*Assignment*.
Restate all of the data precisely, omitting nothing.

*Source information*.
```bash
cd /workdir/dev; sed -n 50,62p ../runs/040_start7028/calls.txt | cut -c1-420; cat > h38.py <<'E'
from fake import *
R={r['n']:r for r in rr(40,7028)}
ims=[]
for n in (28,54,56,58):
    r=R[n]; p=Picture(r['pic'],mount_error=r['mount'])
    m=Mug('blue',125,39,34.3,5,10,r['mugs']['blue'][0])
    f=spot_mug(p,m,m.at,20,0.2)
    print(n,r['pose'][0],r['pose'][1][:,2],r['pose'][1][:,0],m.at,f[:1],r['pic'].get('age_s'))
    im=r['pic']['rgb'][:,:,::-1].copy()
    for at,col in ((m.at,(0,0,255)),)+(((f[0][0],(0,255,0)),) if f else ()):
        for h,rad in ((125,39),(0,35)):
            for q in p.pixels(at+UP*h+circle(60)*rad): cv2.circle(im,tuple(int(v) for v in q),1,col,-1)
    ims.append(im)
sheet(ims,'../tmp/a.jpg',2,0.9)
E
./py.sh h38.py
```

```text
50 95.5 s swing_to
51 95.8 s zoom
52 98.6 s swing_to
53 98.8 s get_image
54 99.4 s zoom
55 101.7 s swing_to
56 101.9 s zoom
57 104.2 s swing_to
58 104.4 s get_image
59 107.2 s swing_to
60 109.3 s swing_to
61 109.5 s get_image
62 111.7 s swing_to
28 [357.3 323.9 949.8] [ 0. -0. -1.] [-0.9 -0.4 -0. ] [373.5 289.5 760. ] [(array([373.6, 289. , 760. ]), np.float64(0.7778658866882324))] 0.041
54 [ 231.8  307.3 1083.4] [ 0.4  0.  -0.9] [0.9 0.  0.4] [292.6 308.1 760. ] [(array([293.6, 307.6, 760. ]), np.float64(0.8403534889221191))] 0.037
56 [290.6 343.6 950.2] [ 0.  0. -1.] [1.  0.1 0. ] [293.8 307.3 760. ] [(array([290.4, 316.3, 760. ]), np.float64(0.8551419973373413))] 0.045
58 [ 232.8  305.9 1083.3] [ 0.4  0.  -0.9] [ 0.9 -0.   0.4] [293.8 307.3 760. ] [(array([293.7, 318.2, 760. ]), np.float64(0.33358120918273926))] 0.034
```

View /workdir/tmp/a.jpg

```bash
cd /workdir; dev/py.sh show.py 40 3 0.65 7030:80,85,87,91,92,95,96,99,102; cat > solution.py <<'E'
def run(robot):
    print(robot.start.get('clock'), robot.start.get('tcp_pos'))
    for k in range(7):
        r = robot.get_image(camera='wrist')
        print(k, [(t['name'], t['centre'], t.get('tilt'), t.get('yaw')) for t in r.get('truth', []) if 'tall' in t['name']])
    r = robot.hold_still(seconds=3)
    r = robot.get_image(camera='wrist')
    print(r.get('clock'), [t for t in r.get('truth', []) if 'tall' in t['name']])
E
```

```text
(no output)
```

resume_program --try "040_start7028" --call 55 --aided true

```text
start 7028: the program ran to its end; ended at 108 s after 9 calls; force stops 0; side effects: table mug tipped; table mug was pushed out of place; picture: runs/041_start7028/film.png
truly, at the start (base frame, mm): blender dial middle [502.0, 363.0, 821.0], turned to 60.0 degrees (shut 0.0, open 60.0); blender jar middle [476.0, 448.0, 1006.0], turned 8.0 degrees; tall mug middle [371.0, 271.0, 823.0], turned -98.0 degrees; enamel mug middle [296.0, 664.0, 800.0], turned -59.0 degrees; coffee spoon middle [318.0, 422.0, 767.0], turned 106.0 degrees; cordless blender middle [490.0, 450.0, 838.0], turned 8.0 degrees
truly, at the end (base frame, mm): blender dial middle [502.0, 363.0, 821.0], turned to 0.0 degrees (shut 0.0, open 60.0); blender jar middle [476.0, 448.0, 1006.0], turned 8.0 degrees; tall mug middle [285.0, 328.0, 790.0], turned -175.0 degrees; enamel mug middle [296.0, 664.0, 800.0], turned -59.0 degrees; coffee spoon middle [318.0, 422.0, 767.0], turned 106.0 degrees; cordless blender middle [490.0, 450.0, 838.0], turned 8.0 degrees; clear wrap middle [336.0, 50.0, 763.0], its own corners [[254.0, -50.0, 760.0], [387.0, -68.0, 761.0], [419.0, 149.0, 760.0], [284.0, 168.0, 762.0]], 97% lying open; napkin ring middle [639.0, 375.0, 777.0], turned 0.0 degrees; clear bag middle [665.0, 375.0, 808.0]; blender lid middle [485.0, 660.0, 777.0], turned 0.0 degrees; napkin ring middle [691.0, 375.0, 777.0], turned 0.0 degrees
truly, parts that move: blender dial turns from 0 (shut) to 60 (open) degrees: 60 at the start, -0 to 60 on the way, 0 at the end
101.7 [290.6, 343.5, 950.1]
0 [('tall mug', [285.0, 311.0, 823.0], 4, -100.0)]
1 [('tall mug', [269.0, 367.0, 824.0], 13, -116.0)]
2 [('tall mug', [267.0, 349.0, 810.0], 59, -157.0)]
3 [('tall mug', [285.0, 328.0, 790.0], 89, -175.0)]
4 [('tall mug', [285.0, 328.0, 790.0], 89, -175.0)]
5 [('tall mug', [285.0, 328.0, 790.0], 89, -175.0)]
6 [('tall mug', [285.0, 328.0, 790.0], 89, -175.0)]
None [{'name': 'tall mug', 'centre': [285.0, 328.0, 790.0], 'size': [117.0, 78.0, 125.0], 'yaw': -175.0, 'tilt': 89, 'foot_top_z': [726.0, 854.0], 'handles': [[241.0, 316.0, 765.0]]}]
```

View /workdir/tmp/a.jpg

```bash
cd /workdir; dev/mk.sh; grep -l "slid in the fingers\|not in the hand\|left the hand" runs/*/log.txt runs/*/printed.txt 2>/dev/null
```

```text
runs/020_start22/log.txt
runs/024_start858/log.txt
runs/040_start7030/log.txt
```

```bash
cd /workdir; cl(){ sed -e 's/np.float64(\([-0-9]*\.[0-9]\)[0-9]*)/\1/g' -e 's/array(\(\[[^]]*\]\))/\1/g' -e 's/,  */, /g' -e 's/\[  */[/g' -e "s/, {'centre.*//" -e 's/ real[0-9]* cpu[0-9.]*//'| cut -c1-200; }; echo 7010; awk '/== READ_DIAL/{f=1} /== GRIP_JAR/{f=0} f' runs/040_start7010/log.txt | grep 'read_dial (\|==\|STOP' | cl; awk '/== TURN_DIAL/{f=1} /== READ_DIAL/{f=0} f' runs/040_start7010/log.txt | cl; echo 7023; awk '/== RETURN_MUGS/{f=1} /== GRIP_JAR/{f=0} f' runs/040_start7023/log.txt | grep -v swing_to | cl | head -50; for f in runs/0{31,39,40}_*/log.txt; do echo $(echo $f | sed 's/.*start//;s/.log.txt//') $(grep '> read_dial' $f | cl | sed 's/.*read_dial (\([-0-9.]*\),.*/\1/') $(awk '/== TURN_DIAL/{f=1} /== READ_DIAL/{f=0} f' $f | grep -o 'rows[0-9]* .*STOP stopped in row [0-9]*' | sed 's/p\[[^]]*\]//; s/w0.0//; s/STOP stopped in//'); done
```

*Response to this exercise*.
```bash
cd /workdir/dev; sed -n 50,62p ../runs/040_start7028/calls.txt | cut -c1-420; cat > h38.py <<'E'
from fake import *
R={r['n']:r for r in rr(40,7028)}
ims=[]
for n in (28,54,56,58):
    r=R[n]; p=Picture(r['pic'],mount_error=r['mount'])
    m=Mug('blue',125,39,34.3,5,10,r['mugs']['blue'][0])
    f=spot_mug(p,m,m.at,20,0.2)
    print(n,r['pose'][0],r['pose'][1][:,2],r['pose'][1][:,0],m.at,f[:1],r['pic'].get('age_s'))
    im=r['pic']['rgb'][:,:,::-1].copy()
    for at,col in ((m.at,(0,0,255)),)+(((f[0][0],(0,255,0)),) if f else ()):
        for h,rad in ((125,39),(0,35)):
            for q in p.pixels(at+UP*h+circle(60)*rad): cv2.circle(im,tuple(int(v) for v in q),1,col,-1)
    ims.append(im)
sheet(ims,'../tmp/a.jpg',2,0.9)
E
./py.sh h38.py
```

```text
50 95.5 s swing_to
51 95.8 s zoom
52 98.6 s swing_to
53 98.8 s get_image
54 99.4 s zoom
55 101.7 s swing_to
56 101.9 s zoom
57 104.2 s swing_to
58 104.4 s get_image
59 107.2 s swing_to
60 109.3 s swing_to
61 109.5 s get_image
62 111.7 s swing_to
28 [357.3 323.9 949.8] [ 0. -0. -1.] [-0.9 -0.4 -0. ] [373.5 289.5 760. ] [(array([373.6, 289. , 760. ]), np.float64(0.7778658866882324))] 0.041
54 [ 231.8  307.3 1083.4] [ 0.4  0.  -0.9] [0.9 0.  0.4] [292.6 308.1 760. ] [(array([293.6, 307.6, 760. ]), np.float64(0.8403534889221191))] 0.037
56 [290.6 343.6 950.2] [ 0.  0. -1.] [1.  0.1 0. ] [293.8 307.3 760. ] [(array([290.4, 316.3, 760. ]), np.float64(0.8551419973373413))] 0.045
58 [ 232.8  305.9 1083.3] [ 0.4  0.  -0.9] [ 0.9 -0.   0.4] [293.8 307.3 760. ] [(array([293.7, 318.2, 760. ]), np.float64(0.33358120918273926))] 0.034
```

View /workdir/tmp/a.jpg

```bash
cd /workdir; dev/py.sh show.py 40 3 0.65 7030:80,85,87,91,92,95,96,99,102; cat > solution.py <<'E'
def run(robot):
    print(robot.start.get('clock'), robot.start.get('tcp_pos'))
    for k in range(7):
        r = robot.get_image(camera='wrist')
        print(k, [(t['name'], t['centre'], t.get('tilt'), t.get('yaw')) for t in r.get('truth', []) if 'tall' in t['name']])
    r = robot.hold_still(seconds=3)
    r = robot.get_image(camera='wrist')
    print(r.get('clock'), [t for t in r.get('truth', []) if 'tall' in t['name']])
E
```

```text
(no output)
```

resume_program --try "040_start7028" --call 55 --aided true

```text
start 7028: the program ran to its end; ended at 108 s after 9 calls; force stops 0; side effects: table mug tipped; table mug was pushed out of place; picture: runs/041_start7028/film.png
truly, at the start (base frame, mm): blender dial middle [502.0, 363.0, 821.0], turned to 60.0 degrees (shut 0.0, open 60.0); blender jar middle [476.0, 448.0, 1006.0], turned 8.0 degrees; tall mug middle [371.0, 271.0, 823.0], turned -98.0 degrees; enamel mug middle [296.0, 664.0, 800.0], turned -59.0 degrees; coffee spoon middle [318.0, 422.0, 767.0], turned 106.0 degrees; cordless blender middle [490.0, 450.0, 838.0], turned 8.0 degrees
truly, at the end (base frame, mm): blender dial middle [502.0, 363.0, 821.0], turned to 0.0 degrees (shut 0.0, open 60.0); blender jar middle [476.0, 448.0, 1006.0], turned 8.0 degrees; tall mug middle [285.0, 328.0, 790.0], turned -175.0 degrees; enamel mug middle [296.0, 664.0, 800.0], turned -59.0 degrees; coffee spoon middle [318.0, 422.0, 767.0], turned 106.0 degrees; cordless blender middle [490.0, 450.0, 838.0], turned 8.0 degrees; clear wrap middle [336.0, 50.0, 763.0], its own corners [[254.0, -50.0, 760.0], [387.0, -68.0, 761.0], [419.0, 149.0, 760.0], [284.0, 168.0, 762.0]], 97% lying open; napkin ring middle [639.0, 375.0, 777.0], turned 0.0 degrees; clear bag middle [665.0, 375.0, 808.0]; blender lid middle [485.0, 660.0, 777.0], turned 0.0 degrees; napkin ring middle [691.0, 375.0, 777.0], turned 0.0 degrees
truly, parts that move: blender dial turns from 0 (shut) to 60 (open) degrees: 60 at the start, -0 to 60 on the way, 0 at the end
101.7 [290.6, 343.5, 950.1]
0 [('tall mug', [285.0, 311.0, 823.0], 4, -100.0)]
1 [('tall mug', [269.0, 367.0, 824.0], 13, -116.0)]
2 [('tall mug', [267.0, 349.0, 810.0], 59, -157.0)]
3 [('tall mug', [285.0, 328.0, 790.0], 89, -175.0)]
4 [('tall mug', [285.0, 328.0, 790.0], 89, -175.0)]
5 [('tall mug', [285.0, 328.0, 790.0], 89, -175.0)]
6 [('tall mug', [285.0, 328.0, 790.0], 89, -175.0)]
None [{'name': 'tall mug', 'centre': [285.0, 328.0, 790.0], 'size': [117.0, 78.0, 125.0], 'yaw': -175.0, 'tilt': 89, 'foot_top_z': [726.0, 854.0], 'handles': [[241.0, 316.0, 765.0]]}]
```

View /workdir/tmp/a.jpg

```bash
cd /workdir; dev/mk.sh; grep -l "slid in the fingers\|not in the hand\|left the hand" runs/*/log.txt runs/*/printed.txt 2>/dev/null
```

```text
runs/020_start22/log.txt
runs/024_start858/log.txt
runs/040_start7030/log.txt
```

```bash
cd /workdir; cl(){ sed -e 's/np.float64(\([-0-9]*\.[0-9]\)[0-9]*)/\1/g' -e 's/array(\(\[[^]]*\]\))/\1/g' -e 's/,  */, /g' -e 's/\[  */[/g' -e "s/, {'centre.*//" -e 's/ real[0-9]* cpu[0-9.]*//'| cut -c1-200; }; echo 7010; awk '/== READ_DIAL/{f=1} /== GRIP_JAR/{f=0} f' runs/040_start7010/log.txt | grep 'read_dial (\|==\|STOP' | cl; awk '/== TURN_DIAL/{f=1} /== READ_DIAL/{f=0} f' runs/040_start7010/log.txt | cl; echo 7023; awk '/== RETURN_MUGS/{f=1} /== GRIP_JAR/{f=0} f' runs/040_start7023/log.txt | grep -v swing_to | cl | head -50; for f in runs/0{31,39,40}_*/log.txt; do echo $(echo $f | sed 's/.*start//;s/.log.txt//') $(grep '> read_dial' $f | cl | sed 's/.*read_dial (\([-0-9.]*\),.*/\1/') $(awk '/== TURN_DIAL/{f=1} /== READ_DIAL/{f=0} f' $f | grep -o 'rows[0-9]* .*STOP stopped in row [0-9]*' | sed 's/p\[[^]]*\]//; s/w0.0//; s/STOP stopped in//'); done
```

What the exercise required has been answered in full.